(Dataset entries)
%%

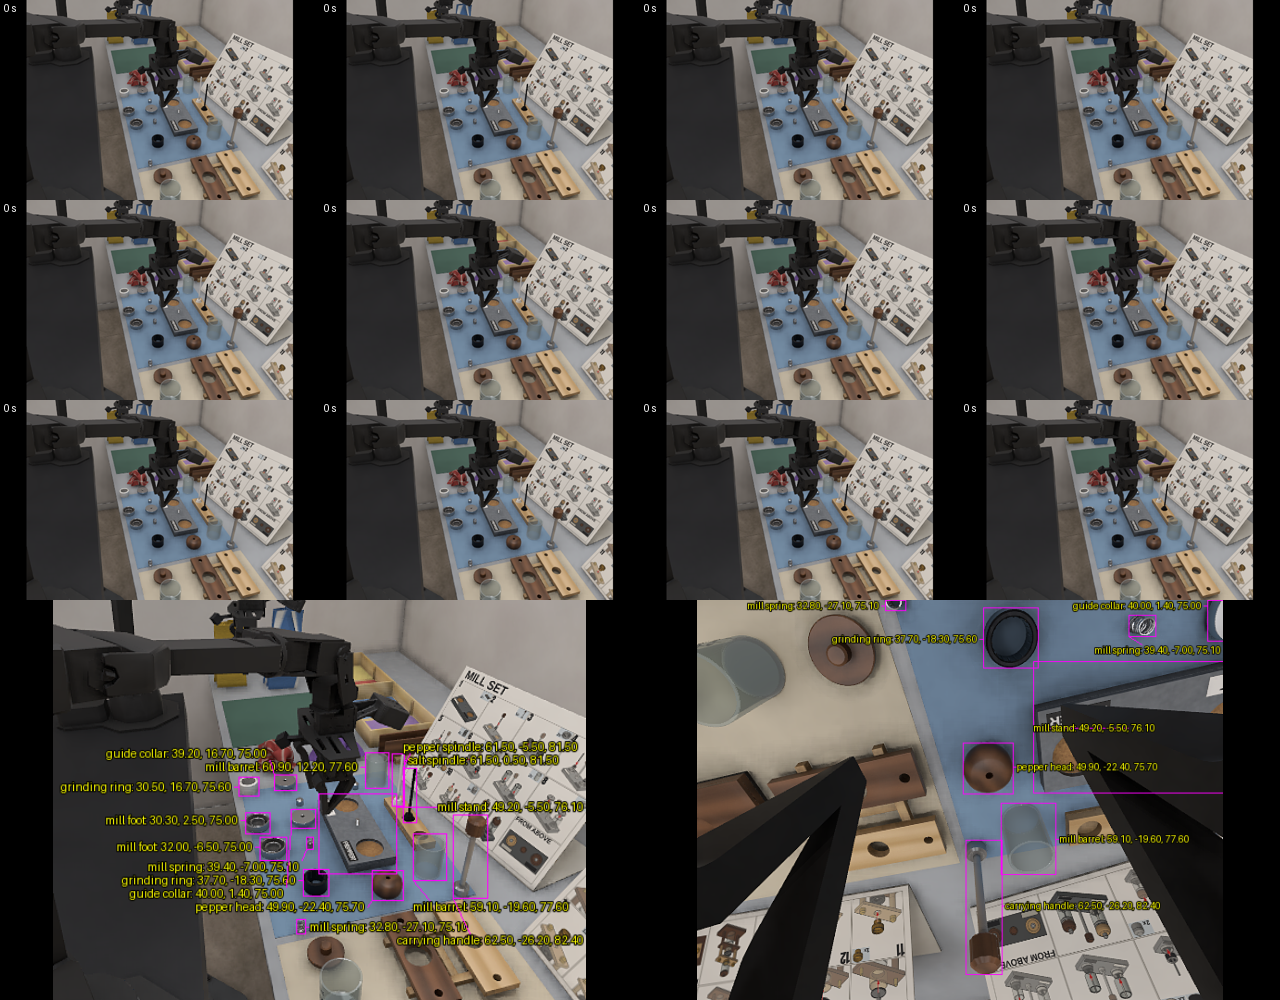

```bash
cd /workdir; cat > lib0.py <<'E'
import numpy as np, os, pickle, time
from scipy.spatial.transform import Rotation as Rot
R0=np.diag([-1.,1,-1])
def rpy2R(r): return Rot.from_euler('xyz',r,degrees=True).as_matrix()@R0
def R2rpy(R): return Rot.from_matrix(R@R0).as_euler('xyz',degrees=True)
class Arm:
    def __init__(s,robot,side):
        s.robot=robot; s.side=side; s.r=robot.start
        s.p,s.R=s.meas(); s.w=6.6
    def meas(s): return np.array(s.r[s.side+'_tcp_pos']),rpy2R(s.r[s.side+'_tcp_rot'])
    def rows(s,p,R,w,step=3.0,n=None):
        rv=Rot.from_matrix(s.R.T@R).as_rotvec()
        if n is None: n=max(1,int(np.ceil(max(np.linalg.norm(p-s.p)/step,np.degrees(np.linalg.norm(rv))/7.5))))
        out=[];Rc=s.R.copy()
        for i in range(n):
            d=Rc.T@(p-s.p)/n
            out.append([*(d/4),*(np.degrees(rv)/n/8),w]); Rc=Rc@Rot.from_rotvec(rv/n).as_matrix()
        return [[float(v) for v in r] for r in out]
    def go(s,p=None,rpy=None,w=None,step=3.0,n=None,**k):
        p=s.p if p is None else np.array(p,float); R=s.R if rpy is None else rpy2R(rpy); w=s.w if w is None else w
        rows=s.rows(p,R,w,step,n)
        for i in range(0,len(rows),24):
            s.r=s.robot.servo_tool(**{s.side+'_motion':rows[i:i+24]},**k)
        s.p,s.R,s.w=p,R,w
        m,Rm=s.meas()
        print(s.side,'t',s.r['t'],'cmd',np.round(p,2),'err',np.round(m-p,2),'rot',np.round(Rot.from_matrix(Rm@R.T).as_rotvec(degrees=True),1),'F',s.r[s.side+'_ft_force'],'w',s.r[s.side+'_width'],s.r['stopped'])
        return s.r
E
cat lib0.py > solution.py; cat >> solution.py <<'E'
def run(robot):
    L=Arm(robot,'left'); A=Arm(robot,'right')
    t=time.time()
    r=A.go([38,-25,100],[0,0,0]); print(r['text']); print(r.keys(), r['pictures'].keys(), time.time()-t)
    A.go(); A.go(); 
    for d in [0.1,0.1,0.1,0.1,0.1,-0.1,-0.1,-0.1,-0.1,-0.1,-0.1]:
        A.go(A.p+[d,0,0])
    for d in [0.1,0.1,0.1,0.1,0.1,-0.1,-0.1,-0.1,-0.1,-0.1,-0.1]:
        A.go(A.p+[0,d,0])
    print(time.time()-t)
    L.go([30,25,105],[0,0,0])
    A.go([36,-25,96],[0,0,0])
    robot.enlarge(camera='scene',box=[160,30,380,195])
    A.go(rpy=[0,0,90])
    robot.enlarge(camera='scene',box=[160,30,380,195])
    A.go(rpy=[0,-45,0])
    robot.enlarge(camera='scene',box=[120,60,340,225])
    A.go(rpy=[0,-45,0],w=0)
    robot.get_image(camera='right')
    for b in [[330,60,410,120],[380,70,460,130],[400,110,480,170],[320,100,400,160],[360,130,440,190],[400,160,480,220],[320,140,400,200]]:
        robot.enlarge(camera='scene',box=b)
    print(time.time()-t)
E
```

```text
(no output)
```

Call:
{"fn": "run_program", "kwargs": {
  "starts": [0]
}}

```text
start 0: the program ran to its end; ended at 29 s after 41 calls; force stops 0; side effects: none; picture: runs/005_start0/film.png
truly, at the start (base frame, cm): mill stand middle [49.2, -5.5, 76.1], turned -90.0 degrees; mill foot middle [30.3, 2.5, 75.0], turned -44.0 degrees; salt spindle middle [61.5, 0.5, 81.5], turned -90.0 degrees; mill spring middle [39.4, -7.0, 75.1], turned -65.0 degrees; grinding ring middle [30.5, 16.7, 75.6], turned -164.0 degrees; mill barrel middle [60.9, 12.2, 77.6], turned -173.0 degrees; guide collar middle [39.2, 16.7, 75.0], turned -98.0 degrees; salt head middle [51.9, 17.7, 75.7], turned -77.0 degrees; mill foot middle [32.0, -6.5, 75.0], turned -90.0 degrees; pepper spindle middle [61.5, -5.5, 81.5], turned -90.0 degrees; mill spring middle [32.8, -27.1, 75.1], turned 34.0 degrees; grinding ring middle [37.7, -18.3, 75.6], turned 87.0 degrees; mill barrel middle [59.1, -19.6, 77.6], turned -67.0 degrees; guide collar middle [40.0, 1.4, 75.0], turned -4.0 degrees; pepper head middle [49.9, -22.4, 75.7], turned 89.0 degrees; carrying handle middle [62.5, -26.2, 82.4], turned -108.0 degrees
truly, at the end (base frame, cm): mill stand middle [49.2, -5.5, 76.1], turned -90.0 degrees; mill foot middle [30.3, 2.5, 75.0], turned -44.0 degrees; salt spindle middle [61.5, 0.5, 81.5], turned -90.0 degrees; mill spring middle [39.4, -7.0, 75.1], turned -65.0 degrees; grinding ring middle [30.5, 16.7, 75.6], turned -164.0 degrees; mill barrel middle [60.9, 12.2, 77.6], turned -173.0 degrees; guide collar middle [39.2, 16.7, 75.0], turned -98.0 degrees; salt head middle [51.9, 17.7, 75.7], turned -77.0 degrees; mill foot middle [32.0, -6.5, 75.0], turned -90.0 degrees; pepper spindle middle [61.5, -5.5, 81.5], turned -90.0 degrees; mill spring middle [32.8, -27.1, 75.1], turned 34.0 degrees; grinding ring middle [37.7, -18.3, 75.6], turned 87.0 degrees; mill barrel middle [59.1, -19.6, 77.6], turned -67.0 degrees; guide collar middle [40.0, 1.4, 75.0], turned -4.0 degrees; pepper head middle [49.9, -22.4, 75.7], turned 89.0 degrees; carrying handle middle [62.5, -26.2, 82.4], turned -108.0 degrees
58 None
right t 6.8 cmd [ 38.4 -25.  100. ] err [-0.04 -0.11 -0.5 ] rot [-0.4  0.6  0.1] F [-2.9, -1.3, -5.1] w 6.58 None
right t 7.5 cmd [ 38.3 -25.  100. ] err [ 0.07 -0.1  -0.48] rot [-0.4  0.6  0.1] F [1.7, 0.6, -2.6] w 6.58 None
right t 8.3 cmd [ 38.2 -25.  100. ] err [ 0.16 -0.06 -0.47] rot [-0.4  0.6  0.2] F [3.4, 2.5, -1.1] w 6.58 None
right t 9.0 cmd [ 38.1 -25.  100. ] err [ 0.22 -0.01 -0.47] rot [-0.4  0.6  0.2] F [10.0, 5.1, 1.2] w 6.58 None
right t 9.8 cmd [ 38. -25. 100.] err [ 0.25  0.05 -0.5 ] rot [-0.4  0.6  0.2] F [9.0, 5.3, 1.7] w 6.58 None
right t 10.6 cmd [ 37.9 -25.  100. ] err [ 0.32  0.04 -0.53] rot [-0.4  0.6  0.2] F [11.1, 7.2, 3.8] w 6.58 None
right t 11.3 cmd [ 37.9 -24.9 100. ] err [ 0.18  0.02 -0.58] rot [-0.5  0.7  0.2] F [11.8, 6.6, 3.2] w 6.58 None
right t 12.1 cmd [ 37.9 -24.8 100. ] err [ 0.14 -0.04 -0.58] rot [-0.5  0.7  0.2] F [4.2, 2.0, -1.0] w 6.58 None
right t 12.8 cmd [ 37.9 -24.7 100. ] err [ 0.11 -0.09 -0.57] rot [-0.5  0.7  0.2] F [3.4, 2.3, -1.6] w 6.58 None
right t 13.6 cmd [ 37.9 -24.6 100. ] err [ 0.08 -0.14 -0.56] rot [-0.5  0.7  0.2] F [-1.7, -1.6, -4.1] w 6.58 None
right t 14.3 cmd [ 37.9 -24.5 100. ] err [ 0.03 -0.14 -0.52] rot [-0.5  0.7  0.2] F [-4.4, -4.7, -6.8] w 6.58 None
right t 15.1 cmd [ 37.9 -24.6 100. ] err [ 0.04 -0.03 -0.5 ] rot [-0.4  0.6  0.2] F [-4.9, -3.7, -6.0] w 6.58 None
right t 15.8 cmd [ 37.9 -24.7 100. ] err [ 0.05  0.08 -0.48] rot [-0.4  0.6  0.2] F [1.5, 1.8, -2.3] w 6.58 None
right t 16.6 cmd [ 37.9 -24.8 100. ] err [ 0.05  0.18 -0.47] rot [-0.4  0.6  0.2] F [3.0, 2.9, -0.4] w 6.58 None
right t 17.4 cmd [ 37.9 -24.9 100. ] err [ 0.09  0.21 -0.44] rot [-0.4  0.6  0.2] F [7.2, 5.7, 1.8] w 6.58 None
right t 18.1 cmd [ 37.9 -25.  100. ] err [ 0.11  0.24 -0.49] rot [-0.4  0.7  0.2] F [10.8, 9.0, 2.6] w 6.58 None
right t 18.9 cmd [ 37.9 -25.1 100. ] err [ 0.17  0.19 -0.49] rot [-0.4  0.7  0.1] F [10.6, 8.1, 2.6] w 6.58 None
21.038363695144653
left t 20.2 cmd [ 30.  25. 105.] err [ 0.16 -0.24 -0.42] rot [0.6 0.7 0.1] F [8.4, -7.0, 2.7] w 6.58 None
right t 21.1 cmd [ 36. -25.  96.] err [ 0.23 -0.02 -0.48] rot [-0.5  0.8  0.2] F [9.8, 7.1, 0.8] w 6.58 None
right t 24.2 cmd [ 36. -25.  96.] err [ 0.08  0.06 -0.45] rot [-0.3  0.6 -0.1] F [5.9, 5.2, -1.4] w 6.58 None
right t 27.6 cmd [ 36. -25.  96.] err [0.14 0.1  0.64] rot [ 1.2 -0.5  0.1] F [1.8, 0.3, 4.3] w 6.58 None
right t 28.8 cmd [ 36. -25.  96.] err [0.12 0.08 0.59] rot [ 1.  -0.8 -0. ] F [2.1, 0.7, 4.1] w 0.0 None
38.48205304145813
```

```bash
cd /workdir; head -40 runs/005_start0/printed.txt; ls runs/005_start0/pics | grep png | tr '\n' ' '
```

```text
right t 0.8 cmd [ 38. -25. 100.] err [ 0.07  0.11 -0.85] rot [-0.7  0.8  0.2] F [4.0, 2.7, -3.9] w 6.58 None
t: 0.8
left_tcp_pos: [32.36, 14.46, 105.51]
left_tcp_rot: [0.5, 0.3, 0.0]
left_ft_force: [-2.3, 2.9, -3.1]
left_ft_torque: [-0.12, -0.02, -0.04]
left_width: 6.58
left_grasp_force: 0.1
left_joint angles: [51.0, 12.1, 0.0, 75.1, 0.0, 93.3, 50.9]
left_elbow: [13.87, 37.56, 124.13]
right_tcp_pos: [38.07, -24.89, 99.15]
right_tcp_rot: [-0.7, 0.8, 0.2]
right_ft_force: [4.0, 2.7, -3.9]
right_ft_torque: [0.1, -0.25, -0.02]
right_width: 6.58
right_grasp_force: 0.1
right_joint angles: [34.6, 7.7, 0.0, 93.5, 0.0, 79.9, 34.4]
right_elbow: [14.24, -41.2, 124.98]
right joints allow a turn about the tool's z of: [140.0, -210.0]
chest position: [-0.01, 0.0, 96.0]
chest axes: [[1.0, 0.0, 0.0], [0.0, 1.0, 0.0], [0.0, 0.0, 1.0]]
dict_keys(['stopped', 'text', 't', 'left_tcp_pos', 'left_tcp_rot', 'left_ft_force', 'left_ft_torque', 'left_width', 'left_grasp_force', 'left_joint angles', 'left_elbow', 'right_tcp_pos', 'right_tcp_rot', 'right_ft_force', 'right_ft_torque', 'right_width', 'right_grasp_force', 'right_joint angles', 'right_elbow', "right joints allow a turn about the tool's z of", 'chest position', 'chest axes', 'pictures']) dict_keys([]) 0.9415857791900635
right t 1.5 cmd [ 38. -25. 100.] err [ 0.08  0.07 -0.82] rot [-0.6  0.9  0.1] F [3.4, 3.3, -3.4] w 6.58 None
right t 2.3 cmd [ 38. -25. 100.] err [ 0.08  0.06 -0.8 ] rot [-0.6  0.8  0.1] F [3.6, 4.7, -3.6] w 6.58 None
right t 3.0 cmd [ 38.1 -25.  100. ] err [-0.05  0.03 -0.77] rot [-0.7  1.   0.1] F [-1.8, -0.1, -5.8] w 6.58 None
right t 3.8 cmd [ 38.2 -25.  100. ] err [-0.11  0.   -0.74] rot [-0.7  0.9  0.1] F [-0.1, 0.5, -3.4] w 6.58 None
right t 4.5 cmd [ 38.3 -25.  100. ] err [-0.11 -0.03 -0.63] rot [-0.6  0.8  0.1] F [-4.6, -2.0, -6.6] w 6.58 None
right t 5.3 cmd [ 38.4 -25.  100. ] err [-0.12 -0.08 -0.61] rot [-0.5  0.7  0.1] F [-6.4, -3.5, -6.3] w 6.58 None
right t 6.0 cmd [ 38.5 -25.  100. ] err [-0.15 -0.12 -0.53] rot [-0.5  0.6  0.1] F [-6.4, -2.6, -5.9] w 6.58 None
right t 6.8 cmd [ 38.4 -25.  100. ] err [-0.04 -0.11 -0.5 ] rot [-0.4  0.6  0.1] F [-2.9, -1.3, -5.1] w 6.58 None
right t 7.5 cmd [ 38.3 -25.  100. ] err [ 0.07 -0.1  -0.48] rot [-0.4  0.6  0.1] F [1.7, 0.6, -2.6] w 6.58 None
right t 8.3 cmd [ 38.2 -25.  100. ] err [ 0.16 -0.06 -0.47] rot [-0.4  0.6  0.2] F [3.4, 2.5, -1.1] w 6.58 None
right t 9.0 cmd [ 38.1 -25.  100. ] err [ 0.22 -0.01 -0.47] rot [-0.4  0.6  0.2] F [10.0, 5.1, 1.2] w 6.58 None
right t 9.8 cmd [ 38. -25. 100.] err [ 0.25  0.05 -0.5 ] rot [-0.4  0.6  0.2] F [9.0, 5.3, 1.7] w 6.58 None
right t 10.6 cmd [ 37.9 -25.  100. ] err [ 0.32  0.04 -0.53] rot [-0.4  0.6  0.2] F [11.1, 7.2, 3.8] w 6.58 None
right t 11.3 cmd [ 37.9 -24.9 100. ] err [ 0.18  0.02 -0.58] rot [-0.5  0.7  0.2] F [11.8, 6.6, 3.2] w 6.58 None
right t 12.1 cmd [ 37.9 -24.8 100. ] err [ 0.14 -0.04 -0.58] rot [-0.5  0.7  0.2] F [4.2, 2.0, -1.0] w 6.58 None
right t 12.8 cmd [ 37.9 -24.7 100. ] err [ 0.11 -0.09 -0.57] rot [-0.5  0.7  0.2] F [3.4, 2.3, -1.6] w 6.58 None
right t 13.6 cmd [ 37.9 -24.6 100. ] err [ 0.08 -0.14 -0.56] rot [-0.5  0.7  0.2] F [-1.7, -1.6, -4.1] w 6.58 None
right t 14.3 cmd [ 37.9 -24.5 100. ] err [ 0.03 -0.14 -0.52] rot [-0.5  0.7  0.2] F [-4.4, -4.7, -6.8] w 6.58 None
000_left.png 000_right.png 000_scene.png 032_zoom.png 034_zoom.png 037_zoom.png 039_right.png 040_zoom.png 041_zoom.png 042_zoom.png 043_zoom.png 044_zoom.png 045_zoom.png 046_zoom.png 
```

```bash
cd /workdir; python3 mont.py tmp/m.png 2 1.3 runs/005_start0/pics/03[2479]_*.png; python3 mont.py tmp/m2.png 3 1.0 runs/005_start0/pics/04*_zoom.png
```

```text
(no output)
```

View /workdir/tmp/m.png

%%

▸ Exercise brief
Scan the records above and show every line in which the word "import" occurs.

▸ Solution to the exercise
import numpy as np, os, pickle, time
from scipy.spatial.transform import Rotation as Rot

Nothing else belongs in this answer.